AI Data Labeler
TLDR
Contributes ground-truth annotations and QA for Mashgin's computer vision system, assessing model predictions and hardware/software performance on a short-term, flexible-hours contract.
Data Annotation
• Label images and video frames with bounding boxes, polygons, segmentation masks, and SKU-level classifications.
• Annotate edge cases, including occlusion, overlapping items, glare, motion blur, and unusual product orientations.
• Maintain consistency against the labeling taxonomy and follow detailed annotation guidelines.
• Tag training, validation, and test data to support model development and evaluation.
Quality Assurance
• Compare model predictions to ground-truth labels and document failure modes.
• Audit annotations from peers and contractors to enforce inter-annotator agreement.
• Flag systemic issues such as recurring misclassifications, mislabeled SKUs, or low-quality captures.
• Review confusion matrices and error reports with the ML team to prioritize fixes.
Hardware & Software Validation
• Identify capture issues that indicate hardware problems: blurry frames, poor lighting, color shifts, dropped frames, or camera misalignment.
• Test devices in lab and field conditions to confirm image quality and end-to-end checkout accuracy.
• Reproduce and document software bugs surfaced by labeling workflows or production telemetry.
• Partner with hardware and software engineers to validate fixes and run regression checks.
Process & Communication
• Maintain and refine internal labeling guidelines as new SKUs, packaging, and edge cases emerge.
• Write concise reports summarizing labeling trends, error patterns, and recommendations.
• Collaborate cross-functionally with ML engineers, hardware engineers, product, and operations.
• 2+ years of experience labeling data for computer vision, robotics, autonomous vehicles, or medical imaging.
• Exceptional attention to detail and high tolerance for repetitive, precision-oriented work.
• Experience with annotation tools such as CVAT, Labelbox, SuperAnnotate, Scale, or in-house tooling.
• Comfort following detailed written guidelines and documenting ambiguous cases instead of guessing.
• Strong written communication for clear, structured QA reports and Slack updates.
• Comfort working with images and video from physical devices, and reasoning about visual edge cases.

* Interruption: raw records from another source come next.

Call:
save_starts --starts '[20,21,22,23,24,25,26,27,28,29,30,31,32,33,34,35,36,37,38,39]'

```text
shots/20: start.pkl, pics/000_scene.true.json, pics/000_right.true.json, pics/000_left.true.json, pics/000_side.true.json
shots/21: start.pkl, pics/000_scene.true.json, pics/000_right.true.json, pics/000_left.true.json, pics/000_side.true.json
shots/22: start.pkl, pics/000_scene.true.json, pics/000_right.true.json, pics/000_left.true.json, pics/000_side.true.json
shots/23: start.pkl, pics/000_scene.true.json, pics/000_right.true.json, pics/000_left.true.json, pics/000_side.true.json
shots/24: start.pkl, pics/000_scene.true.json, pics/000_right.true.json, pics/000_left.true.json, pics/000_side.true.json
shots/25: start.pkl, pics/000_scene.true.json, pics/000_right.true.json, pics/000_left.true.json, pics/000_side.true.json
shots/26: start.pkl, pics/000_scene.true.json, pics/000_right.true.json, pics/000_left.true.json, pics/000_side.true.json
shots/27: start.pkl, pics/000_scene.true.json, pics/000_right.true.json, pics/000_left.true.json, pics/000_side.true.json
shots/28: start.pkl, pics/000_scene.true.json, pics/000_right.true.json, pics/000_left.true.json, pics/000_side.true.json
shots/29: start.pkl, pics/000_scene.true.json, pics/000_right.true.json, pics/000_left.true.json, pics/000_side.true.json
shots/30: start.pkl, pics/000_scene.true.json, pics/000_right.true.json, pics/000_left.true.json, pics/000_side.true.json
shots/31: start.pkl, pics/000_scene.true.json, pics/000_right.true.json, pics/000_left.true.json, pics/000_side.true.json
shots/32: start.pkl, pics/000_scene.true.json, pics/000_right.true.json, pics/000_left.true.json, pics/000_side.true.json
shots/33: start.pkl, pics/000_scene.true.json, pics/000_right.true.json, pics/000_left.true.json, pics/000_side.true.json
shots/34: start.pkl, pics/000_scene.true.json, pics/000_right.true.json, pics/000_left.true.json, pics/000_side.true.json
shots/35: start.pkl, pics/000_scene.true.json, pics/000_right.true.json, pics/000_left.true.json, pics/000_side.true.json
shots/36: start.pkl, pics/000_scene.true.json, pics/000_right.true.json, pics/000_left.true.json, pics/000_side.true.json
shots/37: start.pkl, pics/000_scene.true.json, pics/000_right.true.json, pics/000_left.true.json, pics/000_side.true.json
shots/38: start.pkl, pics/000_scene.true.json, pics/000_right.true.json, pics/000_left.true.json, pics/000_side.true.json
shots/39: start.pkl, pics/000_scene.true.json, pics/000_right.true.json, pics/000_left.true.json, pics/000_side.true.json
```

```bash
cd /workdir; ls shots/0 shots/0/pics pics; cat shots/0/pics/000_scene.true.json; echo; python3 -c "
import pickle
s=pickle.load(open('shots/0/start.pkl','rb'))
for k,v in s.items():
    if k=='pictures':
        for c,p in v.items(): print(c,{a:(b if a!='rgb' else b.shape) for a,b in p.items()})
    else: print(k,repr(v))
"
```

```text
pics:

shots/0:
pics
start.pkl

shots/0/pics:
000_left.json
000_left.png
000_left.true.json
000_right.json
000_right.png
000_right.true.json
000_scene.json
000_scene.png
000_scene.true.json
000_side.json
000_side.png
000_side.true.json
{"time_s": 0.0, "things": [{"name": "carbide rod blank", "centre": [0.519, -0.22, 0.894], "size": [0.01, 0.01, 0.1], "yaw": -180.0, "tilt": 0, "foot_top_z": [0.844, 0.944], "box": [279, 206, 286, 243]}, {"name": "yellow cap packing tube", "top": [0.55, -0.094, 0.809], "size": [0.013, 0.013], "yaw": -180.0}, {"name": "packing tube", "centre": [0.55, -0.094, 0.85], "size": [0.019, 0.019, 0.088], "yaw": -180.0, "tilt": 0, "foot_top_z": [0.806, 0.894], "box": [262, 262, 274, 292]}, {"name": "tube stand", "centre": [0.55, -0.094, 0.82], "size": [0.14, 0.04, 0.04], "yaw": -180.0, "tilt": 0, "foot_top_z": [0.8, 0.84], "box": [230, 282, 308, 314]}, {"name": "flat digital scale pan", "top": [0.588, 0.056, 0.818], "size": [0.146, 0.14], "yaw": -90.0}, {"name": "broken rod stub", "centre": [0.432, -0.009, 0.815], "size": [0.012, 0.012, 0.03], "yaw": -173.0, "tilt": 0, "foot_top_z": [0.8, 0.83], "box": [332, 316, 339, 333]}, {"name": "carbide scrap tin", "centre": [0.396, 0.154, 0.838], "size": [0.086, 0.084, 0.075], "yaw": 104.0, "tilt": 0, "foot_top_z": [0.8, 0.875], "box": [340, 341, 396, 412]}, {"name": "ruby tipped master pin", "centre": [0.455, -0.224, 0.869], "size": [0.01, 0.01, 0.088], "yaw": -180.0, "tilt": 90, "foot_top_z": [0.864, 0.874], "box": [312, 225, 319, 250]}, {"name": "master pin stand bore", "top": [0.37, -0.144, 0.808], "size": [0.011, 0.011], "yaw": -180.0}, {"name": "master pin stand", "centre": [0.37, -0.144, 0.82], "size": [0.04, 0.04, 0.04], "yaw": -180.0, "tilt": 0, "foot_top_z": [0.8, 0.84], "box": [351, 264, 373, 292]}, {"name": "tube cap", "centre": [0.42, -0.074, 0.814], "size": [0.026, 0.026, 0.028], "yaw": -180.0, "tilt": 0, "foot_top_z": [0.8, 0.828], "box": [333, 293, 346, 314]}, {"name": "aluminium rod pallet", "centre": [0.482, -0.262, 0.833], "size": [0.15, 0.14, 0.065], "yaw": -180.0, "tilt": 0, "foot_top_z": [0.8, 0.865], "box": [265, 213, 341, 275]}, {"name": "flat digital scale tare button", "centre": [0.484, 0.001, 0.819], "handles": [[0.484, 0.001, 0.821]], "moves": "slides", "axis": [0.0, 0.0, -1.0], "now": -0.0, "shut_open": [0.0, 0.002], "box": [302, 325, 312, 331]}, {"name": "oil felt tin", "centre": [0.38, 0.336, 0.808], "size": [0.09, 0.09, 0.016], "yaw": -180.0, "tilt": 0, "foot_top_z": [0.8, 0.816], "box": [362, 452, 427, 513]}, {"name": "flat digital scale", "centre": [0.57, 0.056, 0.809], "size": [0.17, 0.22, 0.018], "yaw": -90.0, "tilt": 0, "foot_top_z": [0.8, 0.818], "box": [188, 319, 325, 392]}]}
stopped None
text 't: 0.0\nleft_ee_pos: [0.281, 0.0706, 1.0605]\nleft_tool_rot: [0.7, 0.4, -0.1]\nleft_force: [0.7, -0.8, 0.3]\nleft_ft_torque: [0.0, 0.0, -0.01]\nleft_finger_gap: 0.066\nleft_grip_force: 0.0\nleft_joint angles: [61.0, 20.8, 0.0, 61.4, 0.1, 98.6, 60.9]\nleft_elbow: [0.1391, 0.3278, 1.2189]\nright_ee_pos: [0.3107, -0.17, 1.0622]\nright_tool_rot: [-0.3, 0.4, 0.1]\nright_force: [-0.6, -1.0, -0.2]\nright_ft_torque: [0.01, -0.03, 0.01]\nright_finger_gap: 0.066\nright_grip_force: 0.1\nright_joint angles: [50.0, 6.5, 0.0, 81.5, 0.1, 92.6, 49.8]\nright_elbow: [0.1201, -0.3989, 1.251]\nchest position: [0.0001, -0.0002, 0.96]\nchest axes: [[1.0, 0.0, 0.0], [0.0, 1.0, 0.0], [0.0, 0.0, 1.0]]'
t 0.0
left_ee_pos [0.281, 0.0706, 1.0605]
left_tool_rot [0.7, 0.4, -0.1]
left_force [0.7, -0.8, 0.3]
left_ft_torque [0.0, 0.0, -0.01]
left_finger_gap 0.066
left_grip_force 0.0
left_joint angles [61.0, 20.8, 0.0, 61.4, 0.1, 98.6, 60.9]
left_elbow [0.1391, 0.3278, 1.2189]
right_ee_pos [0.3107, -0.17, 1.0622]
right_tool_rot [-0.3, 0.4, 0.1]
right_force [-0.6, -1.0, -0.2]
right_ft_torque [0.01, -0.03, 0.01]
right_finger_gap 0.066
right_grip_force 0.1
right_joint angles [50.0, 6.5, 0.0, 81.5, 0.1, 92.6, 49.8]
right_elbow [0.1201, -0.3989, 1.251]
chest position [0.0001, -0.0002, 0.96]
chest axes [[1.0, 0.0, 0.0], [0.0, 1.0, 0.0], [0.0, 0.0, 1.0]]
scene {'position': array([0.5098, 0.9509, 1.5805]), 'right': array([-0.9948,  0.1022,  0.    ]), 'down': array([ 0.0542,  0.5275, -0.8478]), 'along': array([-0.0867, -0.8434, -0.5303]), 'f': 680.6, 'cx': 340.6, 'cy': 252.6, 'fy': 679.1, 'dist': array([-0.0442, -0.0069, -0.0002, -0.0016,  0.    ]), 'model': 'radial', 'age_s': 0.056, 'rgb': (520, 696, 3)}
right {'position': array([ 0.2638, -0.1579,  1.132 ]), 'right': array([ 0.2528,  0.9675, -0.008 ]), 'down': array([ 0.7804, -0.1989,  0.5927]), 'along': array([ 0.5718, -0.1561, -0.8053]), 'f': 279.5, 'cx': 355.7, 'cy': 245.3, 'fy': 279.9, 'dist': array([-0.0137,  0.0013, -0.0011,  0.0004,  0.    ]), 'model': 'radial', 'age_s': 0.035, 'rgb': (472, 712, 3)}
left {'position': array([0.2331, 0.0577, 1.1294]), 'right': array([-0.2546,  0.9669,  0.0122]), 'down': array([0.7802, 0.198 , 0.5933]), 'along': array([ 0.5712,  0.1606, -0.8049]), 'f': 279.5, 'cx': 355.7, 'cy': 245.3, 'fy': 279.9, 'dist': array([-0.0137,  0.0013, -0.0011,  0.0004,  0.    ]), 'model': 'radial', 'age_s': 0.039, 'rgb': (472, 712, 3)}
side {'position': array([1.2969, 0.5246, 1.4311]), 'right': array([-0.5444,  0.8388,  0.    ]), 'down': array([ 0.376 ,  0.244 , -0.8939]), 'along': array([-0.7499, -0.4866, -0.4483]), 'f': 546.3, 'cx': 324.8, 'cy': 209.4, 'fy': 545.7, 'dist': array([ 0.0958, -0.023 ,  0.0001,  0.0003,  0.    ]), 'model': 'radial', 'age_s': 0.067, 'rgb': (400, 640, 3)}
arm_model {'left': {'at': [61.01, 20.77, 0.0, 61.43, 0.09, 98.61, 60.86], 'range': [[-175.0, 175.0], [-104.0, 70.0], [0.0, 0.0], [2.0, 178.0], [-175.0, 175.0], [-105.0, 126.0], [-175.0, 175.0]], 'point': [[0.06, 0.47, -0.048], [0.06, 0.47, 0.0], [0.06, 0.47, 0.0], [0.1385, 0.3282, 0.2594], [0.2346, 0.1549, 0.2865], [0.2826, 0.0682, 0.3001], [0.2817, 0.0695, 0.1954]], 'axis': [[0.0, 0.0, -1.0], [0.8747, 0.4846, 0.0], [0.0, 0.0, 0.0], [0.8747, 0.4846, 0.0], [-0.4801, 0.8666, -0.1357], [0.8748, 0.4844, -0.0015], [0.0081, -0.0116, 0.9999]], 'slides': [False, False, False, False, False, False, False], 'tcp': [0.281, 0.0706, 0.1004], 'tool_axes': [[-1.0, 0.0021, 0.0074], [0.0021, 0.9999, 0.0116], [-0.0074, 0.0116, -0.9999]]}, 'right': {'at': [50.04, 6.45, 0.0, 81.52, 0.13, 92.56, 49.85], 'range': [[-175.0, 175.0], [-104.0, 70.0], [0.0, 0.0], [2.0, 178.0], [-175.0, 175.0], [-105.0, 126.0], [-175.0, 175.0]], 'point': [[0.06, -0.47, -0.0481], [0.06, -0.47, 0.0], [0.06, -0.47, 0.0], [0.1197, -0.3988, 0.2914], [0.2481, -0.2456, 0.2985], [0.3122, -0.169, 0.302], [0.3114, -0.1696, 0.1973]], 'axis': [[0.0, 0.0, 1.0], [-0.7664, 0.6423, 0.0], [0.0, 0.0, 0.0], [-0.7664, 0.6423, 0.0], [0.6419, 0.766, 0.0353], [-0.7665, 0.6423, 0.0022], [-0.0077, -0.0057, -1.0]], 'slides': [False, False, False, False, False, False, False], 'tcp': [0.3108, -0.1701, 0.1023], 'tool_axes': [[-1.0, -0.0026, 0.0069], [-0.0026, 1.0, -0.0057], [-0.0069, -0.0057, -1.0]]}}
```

• Prior experience labeling data for computer vision, robotics, autonomous vehicles, or medical imaging.
• Working knowledge of ML evaluation concepts such as precision, recall, IoU, and confusion matrices.
• Experience with hardware troubleshooting, QA processes, or lab environments.
• Background in roles requiring meticulous inspection (e.g., QA, lab work, manufacturing inspection).
Benefits
Flexible Work Hours
flexible hours!
Paid Time Off
time-off during holidays
Mashgin builds an AI-driven checkout platform that offers a seamless transaction experience, processing orders in under a second for over 40 million users. Their technology caters to various industries, ensuring efficient and quick order fulfillment while driving real-world impact.